Within this package of measures, in 2013 the Government will enable companies to carry out the monetary updating of the last balance sheet they have approved. The aim is to adapt accounting values to the evolution of inflation. Thus, companies will avoid inflationary pressure, while bringing accounting value and market value closer. The updating will be performed on a voluntary basis, will include both legal persons and individuals, and will be subject to a tax burden of 5% of the amount of the updating. It will comprise tangible fixed assets and financial leases.
The amount of the accounting revaluation will be taken to a specific account for revaluation reserve. Subsequently, this amount may be used to reduce accounting losses, to increase share capital, or for freely distributable reserves. Therefore, the measure will also enable the enhancement of companies' internal financing, by improving their access to capital and debt markets.
The updating coefficients will be established in the implementing regulations bearing in mind the purchase price and accumulated depreciations. Updating balance sheets is a measure that is performed with a certain regularity. The latest updates were approved in 1983 and 1996.
Moreover, and on a temporary basis for 2013 and 2014, the Treasury will limit the tax deductibility of depreciations of tangible fixed assets performed by large companies. This will be 70% of the maximum envisaged in the tables. This measure will come into effect in 2013 through payment in instalments. SMEs and micro-SMEs are excluded; they will be able to depreciate in the usual manner.
Short-term capital gains
The Bill also modifies the taxation system applicable to capital gains obtained in the short- term, with the aim of preventing speculative movements. Thus, gains deriving from the sale of assets held by the taxpayer for a year or less will be incorporated into the general tax base of Personal Income Tax. These gains will be taxable at the general rate, i.e. at the taxpayer's rate instead of at the rate of tax on savings, which has been the case to date.
Furthermore, the Treasury will establish a 20% tax on prizes won in lotteries and bets organized by the State Lottery and Betting Corporation (Sociedad Estatal Loterías y Apuestas del Estado) and by the Autonomous Communities, and in sweepstakes organised by the Red Cross and the Spanish National Organisation of the Blind (ONCE). This will be applied to prizes won as of 1 January 2013. Prizes totalling less than € 2,500 will be exempt from this tax. In addition, a once and for all withholding or payment on account is established, equal to the amount of said special tax.

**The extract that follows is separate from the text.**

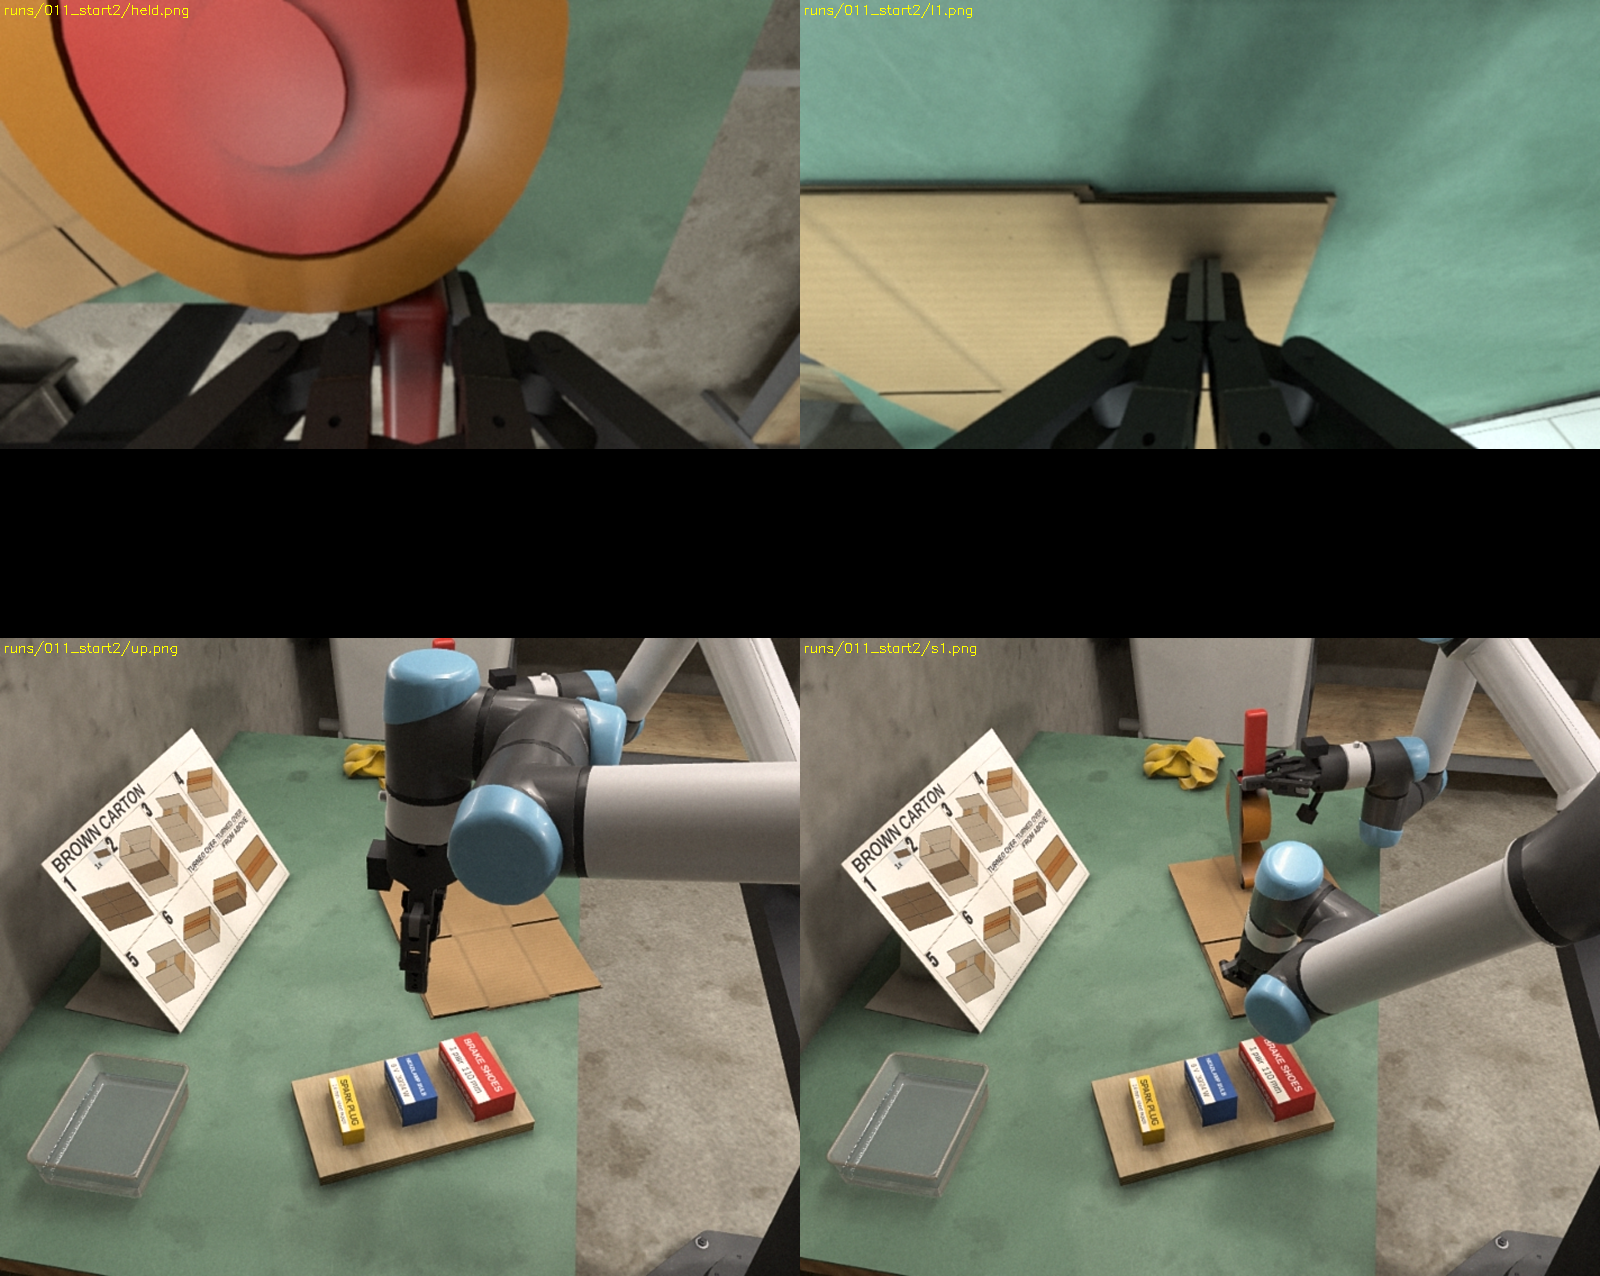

Moreover, with regard to Wealth Tax, taxation on the wealth of individuals is extended to 1 January 2014. The Autonomous Communities may establish tax breaks with regard to this tax.
Housing and Property Tax (IBI)
With regard to real estate property, the deduction for investment in the taxpayer’s ordinary residence is eliminated for acquisitions made as of 1 January 2013. This measure, which was already announced by the President of the Government in the Congress of Deputies, responds to the recommendations made by the European Commission. The deduction for acquisitions prior to 2013 is maintained.
In addition, City Councils may choose to tax, through Property Tax (IBI), the historical and artistic heritage assigned to economic activities.